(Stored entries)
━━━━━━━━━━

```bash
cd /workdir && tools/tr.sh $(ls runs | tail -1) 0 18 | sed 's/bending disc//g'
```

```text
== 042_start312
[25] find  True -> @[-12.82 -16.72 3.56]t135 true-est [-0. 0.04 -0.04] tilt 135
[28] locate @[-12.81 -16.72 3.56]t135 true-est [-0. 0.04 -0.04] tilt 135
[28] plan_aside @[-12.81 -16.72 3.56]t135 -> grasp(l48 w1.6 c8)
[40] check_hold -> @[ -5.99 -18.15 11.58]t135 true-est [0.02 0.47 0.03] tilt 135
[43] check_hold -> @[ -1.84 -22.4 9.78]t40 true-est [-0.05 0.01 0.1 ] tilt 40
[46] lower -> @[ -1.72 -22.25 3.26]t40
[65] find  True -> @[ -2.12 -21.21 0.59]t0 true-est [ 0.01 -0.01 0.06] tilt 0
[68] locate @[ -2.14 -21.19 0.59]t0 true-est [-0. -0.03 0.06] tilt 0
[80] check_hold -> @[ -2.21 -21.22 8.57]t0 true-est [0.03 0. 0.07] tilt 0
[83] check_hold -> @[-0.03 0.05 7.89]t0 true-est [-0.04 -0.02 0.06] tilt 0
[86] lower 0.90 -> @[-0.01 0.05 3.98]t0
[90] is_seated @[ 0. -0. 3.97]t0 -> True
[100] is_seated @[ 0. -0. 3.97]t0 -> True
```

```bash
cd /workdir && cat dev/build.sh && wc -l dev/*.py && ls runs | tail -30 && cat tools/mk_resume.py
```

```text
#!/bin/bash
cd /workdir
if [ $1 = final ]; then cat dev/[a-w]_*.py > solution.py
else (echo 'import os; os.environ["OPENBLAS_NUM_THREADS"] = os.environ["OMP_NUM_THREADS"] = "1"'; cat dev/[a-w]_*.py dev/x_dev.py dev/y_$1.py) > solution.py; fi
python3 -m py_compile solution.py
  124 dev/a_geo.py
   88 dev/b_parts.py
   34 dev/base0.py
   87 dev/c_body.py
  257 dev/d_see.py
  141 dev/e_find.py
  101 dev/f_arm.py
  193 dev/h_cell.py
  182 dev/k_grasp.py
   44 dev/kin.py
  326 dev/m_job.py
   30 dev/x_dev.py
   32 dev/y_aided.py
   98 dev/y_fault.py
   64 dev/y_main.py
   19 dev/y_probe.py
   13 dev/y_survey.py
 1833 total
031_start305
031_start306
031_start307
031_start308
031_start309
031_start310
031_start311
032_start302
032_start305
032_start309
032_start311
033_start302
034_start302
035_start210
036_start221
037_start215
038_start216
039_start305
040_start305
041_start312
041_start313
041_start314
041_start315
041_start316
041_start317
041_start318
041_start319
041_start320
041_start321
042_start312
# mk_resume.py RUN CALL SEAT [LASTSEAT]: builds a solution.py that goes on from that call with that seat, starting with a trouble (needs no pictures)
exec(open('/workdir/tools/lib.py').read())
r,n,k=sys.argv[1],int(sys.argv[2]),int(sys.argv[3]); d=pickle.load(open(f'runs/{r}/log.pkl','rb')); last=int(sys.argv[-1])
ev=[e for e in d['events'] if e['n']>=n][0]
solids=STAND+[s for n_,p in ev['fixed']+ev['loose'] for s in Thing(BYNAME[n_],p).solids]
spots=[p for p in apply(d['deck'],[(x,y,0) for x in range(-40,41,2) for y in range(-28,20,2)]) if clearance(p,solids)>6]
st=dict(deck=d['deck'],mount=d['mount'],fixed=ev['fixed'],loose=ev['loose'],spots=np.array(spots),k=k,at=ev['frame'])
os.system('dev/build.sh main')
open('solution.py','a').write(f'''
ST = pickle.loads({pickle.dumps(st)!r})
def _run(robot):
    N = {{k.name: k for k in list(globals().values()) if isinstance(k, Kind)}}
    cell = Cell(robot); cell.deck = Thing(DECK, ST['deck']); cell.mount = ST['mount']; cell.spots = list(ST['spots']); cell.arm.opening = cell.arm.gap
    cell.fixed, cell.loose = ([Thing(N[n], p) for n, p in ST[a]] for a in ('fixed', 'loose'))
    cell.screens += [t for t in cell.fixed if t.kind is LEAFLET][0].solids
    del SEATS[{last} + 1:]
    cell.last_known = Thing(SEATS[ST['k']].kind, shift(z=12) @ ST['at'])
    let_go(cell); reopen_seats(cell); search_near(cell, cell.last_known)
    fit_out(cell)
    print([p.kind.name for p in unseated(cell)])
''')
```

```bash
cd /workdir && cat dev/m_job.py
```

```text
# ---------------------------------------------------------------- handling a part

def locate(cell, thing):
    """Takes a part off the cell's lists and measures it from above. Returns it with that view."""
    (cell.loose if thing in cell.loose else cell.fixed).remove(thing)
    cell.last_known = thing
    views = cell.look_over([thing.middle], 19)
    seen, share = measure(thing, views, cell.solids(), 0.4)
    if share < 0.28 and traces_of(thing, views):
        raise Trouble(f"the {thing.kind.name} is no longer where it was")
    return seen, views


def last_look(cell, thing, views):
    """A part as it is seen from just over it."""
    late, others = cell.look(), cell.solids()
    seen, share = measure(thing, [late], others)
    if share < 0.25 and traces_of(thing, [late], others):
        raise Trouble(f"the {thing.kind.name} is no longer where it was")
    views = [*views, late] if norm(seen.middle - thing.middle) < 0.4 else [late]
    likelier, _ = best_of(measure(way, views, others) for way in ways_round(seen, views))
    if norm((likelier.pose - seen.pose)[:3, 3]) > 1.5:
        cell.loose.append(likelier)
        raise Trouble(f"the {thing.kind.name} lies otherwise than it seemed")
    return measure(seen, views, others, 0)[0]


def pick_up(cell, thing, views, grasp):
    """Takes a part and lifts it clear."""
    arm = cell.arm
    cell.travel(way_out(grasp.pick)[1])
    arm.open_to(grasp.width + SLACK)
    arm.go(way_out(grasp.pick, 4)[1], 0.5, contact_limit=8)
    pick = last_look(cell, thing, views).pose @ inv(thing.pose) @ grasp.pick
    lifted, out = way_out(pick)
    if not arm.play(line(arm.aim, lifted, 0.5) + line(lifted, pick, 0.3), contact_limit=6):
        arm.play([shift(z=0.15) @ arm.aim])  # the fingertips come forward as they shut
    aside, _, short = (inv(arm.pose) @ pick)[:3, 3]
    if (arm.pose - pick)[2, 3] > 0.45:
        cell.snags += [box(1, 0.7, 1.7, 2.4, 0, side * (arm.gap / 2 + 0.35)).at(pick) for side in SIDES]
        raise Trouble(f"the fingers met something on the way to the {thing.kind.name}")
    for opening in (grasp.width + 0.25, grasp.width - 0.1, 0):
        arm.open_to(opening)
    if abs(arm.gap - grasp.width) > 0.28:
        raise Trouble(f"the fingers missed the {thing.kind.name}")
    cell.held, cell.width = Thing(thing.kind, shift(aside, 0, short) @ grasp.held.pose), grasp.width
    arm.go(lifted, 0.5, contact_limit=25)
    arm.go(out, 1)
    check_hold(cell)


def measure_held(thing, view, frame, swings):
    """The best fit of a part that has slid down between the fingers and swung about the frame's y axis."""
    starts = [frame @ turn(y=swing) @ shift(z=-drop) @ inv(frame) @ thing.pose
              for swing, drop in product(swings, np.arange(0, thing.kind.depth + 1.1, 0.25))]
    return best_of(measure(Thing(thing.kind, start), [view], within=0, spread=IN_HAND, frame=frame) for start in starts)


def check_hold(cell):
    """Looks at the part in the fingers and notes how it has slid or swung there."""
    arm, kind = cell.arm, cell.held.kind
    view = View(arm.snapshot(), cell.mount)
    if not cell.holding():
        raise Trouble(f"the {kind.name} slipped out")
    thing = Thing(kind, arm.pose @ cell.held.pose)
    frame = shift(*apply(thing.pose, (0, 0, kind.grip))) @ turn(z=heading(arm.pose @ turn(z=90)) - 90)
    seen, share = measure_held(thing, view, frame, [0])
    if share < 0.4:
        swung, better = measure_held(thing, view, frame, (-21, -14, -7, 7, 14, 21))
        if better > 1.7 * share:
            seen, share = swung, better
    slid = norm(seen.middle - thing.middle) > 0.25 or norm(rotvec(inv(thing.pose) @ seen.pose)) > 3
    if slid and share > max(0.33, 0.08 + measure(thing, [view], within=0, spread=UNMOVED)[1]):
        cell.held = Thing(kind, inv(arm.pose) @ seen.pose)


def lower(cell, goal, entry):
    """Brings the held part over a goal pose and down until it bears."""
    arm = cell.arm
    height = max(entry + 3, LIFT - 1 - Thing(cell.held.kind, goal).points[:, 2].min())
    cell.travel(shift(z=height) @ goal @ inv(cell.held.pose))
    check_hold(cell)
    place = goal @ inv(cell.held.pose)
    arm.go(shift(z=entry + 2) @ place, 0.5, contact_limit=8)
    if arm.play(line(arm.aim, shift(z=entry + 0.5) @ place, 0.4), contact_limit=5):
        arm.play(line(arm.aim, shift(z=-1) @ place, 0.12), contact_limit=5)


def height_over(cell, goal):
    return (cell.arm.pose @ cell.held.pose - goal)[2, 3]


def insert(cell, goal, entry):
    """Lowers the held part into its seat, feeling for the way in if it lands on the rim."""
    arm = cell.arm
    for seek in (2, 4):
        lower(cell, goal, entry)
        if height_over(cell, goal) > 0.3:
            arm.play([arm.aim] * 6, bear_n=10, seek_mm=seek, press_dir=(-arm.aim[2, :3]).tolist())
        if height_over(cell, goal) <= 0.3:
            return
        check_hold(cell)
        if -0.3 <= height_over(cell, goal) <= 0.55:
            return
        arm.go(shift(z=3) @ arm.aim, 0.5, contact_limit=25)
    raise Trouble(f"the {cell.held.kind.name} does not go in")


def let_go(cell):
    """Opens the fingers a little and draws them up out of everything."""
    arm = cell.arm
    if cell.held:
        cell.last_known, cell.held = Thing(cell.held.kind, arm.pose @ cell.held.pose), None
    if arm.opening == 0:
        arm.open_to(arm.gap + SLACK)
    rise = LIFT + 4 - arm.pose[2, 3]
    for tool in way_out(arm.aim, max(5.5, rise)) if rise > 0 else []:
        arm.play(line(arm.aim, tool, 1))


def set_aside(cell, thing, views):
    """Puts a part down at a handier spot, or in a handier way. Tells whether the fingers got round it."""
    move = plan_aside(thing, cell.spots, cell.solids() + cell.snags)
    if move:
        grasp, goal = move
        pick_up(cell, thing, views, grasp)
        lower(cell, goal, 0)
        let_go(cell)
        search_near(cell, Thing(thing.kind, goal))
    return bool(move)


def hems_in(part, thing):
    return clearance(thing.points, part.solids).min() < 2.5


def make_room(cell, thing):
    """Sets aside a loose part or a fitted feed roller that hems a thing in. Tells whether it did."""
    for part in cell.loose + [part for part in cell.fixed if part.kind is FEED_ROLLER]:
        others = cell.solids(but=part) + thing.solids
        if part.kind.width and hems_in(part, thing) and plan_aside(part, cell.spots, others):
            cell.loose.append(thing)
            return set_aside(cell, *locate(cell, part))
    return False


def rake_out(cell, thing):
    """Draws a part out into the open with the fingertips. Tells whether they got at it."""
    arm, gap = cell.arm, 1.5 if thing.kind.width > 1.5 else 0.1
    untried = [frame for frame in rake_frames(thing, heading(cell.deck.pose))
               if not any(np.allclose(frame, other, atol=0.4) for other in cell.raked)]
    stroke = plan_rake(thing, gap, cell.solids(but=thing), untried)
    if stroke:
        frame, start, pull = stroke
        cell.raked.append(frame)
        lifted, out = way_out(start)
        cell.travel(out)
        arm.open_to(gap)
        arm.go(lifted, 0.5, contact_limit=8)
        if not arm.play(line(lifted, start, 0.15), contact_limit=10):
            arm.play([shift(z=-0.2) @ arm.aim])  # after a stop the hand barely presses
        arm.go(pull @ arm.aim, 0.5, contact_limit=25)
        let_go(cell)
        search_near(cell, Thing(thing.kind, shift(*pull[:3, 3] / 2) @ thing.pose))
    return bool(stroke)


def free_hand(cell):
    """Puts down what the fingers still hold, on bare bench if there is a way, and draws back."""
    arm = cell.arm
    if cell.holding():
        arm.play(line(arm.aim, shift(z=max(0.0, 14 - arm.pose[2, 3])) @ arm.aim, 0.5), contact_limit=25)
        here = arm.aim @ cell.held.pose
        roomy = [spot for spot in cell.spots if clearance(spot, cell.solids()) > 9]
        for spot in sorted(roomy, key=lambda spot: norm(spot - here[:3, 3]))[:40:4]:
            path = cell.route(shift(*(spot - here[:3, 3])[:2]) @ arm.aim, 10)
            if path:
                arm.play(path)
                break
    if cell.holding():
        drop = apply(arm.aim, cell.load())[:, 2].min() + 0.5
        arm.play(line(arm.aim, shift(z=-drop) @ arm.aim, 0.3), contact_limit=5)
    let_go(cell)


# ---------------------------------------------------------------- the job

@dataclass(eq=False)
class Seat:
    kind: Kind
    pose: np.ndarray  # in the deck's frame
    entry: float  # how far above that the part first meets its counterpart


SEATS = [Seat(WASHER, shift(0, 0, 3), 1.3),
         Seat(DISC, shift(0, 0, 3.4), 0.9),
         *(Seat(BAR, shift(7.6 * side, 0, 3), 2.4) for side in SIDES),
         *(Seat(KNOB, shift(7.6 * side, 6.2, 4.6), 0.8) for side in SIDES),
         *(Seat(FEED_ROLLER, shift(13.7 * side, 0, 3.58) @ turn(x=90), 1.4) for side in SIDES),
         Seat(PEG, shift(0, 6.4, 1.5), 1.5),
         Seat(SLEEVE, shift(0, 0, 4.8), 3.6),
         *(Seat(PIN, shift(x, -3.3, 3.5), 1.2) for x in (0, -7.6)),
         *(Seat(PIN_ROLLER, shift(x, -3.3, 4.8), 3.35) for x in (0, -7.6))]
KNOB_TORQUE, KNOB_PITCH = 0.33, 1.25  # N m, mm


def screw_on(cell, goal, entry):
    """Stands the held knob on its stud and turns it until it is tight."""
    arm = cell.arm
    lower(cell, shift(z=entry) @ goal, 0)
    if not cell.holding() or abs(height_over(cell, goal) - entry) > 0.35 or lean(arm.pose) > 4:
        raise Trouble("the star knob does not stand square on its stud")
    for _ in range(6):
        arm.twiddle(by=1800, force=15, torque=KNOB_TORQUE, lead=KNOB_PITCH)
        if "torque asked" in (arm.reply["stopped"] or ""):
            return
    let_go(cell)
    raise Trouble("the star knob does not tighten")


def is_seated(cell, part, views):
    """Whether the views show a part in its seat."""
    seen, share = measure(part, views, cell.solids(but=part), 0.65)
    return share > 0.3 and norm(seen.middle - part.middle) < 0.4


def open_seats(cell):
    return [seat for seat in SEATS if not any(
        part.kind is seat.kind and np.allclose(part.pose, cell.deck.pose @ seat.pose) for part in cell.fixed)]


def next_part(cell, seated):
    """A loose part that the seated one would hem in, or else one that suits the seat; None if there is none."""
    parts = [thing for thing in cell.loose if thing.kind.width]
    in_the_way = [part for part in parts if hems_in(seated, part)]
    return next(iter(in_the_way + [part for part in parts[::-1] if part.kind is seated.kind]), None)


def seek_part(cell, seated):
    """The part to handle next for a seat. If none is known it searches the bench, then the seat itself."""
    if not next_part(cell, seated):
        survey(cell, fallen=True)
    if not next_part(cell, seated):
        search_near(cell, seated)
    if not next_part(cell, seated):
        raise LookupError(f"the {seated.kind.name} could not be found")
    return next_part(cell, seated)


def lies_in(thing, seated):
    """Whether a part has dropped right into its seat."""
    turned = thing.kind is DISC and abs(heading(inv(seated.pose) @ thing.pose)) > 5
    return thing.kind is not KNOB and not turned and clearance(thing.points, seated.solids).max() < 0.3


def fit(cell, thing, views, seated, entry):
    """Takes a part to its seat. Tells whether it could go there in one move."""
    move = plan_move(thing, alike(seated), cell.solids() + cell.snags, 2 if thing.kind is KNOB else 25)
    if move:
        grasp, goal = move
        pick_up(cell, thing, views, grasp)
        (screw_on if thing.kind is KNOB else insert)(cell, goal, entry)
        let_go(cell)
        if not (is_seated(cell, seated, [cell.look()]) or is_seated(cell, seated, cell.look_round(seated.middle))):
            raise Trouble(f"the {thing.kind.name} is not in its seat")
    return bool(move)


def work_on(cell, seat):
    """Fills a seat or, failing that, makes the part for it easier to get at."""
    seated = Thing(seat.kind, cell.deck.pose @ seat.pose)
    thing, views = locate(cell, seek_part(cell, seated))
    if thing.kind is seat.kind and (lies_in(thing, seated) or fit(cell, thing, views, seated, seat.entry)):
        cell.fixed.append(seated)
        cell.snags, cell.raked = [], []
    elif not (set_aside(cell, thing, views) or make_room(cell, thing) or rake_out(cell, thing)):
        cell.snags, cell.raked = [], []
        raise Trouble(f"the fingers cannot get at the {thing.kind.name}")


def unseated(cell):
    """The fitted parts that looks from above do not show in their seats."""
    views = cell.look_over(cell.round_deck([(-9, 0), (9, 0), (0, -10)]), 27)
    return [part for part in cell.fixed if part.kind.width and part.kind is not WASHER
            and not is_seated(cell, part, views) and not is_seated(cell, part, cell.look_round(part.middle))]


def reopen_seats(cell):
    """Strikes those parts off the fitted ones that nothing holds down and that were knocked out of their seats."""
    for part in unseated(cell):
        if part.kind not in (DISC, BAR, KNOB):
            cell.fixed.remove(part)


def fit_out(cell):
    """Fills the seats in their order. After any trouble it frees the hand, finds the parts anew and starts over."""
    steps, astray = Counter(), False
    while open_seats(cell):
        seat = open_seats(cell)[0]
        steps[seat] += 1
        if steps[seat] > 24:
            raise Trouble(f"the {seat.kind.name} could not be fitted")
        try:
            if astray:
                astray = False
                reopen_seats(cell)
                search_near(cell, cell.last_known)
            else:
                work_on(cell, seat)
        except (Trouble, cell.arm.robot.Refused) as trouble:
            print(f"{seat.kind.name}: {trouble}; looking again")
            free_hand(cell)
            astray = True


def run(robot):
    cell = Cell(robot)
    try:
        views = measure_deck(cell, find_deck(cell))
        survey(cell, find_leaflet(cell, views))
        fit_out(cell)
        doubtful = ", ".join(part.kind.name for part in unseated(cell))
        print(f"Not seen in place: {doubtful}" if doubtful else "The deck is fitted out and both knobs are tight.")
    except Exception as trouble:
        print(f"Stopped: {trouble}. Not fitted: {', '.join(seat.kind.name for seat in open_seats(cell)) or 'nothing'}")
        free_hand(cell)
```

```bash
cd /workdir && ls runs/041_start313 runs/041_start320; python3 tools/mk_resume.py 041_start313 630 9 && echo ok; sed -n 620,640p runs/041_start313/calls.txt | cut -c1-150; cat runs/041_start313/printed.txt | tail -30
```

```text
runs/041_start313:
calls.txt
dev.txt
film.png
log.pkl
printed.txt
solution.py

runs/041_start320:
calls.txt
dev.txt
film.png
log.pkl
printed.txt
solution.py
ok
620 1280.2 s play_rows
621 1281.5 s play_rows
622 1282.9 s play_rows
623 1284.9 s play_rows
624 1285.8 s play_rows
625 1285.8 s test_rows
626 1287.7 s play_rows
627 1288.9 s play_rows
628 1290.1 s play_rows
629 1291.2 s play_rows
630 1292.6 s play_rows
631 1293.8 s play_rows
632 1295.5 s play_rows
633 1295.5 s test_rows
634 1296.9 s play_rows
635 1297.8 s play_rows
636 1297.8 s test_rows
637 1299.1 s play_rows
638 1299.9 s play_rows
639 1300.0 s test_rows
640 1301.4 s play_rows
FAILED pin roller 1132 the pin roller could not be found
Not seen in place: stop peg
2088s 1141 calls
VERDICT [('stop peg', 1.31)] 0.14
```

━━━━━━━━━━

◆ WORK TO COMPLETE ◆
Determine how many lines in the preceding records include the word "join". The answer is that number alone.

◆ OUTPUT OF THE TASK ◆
2